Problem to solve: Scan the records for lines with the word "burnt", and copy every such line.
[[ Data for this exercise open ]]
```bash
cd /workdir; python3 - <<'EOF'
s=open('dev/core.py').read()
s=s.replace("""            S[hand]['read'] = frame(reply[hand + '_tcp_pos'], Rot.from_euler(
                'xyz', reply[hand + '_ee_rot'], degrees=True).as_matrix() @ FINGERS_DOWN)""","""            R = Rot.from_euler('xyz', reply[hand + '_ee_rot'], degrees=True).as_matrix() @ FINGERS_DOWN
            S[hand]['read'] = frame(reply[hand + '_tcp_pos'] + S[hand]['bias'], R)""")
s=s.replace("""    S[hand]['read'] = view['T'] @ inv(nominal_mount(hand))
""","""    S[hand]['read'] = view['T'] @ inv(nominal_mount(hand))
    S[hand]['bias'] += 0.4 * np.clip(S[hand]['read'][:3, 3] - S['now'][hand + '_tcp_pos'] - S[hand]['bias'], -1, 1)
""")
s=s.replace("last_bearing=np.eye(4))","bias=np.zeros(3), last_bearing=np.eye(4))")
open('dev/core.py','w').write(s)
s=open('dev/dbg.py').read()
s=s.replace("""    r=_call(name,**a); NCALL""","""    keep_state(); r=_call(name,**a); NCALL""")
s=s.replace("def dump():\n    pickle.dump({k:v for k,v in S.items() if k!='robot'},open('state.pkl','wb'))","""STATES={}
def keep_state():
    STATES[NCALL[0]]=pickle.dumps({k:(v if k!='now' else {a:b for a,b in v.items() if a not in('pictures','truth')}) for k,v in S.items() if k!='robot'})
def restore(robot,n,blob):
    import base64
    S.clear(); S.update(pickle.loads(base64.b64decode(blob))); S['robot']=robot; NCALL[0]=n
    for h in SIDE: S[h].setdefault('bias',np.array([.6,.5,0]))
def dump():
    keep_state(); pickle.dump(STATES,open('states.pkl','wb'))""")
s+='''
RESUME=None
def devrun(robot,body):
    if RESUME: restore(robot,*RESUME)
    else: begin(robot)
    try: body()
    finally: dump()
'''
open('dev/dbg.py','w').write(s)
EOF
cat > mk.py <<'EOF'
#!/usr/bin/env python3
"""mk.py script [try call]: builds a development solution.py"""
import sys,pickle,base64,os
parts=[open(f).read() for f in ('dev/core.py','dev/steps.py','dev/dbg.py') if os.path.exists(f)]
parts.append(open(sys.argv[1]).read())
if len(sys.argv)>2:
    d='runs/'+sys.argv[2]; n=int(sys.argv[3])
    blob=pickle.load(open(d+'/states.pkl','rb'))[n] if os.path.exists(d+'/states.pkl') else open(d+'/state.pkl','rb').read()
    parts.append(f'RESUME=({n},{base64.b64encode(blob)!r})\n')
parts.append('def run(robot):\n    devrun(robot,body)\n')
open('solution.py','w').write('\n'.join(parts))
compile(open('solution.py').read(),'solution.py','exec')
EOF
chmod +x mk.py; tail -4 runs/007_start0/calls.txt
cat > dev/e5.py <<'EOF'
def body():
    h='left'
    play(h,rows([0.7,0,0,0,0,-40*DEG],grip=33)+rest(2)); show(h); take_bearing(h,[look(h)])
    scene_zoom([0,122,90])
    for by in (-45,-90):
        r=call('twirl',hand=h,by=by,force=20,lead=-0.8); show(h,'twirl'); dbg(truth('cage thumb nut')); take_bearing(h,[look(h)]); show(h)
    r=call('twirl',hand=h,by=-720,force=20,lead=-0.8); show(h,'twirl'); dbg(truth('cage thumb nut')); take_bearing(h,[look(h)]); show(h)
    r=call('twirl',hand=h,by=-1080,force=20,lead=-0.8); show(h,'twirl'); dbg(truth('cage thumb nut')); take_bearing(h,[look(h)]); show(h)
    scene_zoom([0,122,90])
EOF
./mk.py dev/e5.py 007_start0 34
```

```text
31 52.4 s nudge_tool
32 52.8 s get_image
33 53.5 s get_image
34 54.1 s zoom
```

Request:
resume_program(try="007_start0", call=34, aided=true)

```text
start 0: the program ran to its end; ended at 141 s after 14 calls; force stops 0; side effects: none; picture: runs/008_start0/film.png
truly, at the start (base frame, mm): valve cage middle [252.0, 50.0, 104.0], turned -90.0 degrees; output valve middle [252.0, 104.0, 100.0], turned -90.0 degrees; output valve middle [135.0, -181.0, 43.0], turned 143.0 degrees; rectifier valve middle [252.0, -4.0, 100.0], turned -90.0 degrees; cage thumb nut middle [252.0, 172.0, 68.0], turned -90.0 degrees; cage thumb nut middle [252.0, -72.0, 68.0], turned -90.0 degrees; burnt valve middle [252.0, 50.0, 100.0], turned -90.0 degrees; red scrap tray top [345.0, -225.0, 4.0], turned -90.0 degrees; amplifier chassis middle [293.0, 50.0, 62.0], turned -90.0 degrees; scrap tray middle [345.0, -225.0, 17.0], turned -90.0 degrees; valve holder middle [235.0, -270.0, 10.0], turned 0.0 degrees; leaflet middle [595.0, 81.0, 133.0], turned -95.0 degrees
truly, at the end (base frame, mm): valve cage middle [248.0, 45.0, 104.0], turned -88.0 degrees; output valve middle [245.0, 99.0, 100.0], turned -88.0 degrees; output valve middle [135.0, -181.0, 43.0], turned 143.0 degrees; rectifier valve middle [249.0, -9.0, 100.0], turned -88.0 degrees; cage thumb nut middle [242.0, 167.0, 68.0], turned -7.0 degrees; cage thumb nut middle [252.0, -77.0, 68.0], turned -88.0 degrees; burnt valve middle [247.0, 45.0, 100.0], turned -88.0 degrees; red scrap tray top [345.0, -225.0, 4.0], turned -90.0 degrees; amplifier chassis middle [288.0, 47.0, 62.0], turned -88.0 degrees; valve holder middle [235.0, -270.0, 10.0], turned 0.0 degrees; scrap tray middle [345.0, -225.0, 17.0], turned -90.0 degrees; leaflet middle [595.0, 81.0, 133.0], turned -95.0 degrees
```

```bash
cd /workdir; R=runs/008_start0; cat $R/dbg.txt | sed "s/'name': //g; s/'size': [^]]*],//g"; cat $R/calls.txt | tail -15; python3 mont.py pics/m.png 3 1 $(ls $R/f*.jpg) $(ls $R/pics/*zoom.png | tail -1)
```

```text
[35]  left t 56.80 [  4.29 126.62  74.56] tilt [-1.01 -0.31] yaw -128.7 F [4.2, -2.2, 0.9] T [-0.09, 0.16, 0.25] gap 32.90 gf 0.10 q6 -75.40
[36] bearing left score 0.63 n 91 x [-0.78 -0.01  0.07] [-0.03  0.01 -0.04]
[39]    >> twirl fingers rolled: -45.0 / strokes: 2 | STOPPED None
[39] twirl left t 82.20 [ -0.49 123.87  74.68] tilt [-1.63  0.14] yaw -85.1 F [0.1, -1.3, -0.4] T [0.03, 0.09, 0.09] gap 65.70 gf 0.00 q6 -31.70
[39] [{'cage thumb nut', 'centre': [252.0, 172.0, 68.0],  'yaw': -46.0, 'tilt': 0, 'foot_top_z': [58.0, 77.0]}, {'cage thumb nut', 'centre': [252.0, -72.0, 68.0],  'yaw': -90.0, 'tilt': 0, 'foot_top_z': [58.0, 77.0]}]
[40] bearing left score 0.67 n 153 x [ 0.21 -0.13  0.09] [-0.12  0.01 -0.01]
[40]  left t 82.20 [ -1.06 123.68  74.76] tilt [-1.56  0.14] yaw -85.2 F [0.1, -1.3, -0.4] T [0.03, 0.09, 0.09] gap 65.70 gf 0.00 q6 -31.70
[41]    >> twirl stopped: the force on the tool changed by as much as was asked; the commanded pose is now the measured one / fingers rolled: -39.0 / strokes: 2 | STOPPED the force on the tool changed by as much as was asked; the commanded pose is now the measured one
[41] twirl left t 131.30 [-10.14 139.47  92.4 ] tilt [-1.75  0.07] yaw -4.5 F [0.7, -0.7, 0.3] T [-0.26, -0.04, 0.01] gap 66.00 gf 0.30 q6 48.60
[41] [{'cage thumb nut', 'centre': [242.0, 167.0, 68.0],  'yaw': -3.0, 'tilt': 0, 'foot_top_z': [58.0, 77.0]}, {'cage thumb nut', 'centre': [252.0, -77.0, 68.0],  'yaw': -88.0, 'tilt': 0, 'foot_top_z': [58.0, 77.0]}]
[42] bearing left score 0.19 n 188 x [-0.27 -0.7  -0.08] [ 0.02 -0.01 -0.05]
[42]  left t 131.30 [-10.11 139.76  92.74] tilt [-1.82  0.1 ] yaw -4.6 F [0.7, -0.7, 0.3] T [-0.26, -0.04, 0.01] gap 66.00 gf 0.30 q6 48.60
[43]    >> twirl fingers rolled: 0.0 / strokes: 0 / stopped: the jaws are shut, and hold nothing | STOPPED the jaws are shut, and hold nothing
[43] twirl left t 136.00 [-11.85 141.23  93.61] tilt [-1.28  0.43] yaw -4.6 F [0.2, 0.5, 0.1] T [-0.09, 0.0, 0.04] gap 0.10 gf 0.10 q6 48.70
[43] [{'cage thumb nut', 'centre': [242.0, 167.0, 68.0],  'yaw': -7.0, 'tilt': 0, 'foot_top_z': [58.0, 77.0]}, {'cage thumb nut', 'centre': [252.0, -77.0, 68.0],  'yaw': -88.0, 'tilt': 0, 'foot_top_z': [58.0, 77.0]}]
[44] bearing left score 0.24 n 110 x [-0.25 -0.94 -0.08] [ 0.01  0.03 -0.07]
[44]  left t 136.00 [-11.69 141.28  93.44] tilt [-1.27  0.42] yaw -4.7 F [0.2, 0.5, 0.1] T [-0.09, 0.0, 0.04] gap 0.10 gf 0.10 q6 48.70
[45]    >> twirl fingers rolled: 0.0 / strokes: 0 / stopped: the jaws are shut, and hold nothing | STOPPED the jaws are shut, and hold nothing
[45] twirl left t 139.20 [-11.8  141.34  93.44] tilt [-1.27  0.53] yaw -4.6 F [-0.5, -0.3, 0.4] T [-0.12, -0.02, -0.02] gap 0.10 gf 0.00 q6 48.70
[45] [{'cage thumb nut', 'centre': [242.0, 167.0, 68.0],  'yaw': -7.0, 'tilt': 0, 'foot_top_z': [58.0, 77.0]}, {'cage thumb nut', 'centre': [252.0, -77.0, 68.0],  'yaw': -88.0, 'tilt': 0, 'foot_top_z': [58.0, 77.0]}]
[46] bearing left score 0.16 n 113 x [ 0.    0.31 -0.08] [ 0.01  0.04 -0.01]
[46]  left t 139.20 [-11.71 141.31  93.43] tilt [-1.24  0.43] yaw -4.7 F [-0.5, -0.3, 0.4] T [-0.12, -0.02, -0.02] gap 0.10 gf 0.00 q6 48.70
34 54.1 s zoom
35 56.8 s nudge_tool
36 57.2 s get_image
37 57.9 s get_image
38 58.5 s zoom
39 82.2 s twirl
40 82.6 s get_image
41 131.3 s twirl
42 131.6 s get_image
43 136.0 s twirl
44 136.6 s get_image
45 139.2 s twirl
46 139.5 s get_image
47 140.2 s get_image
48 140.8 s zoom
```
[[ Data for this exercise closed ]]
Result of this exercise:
truly, at the start (base frame, mm): valve cage middle [252.0, 50.0, 104.0], turned -90.0 degrees; output valve middle [252.0, 104.0, 100.0], turned -90.0 degrees; output valve middle [135.0, -181.0, 43.0], turned 143.0 degrees; rectifier valve middle [252.0, -4.0, 100.0], turned -90.0 degrees; cage thumb nut middle [252.0, 172.0, 68.0], turned -90.0 degrees; cage thumb nut middle [252.0, -72.0, 68.0], turned -90.0 degrees; burnt valve middle [252.0, 50.0, 100.0], turned -90.0 degrees; red scrap tray top [345.0, -225.0, 4.0], turned -90.0 degrees; amplifier chassis middle [293.0, 50.0, 62.0], turned -90.0 degrees; scrap tray middle [345.0, -225.0, 17.0], turned -90.0 degrees; valve holder middle [235.0, -270.0, 10.0], turned 0.0 degrees; leaflet middle [595.0, 81.0, 133.0], turned -95.0 degrees
truly, at the end (base frame, mm): valve cage middle [248.0, 45.0, 104.0], turned -88.0 degrees; output valve middle [245.0, 99.0, 100.0], turned -88.0 degrees; output valve middle [135.0, -181.0, 43.0], turned 143.0 degrees; rectifier valve middle [249.0, -9.0, 100.0], turned -88.0 degrees; cage thumb nut middle [242.0, 167.0, 68.0], turned -7.0 degrees; cage thumb nut middle [252.0, -77.0, 68.0], turned -88.0 degrees; burnt valve middle [247.0, 45.0, 100.0], turned -88.0 degrees; red scrap tray top [345.0, -225.0, 4.0], turned -90.0 degrees; amplifier chassis middle [288.0, 47.0, 62.0], turned -88.0 degrees; valve holder middle [235.0, -270.0, 10.0], turned 0.0 degrees; scrap tray middle [345.0, -225.0, 17.0], turned -90.0 degrees; leaflet middle [595.0, 81.0, 133.0], turned -95.0 degrees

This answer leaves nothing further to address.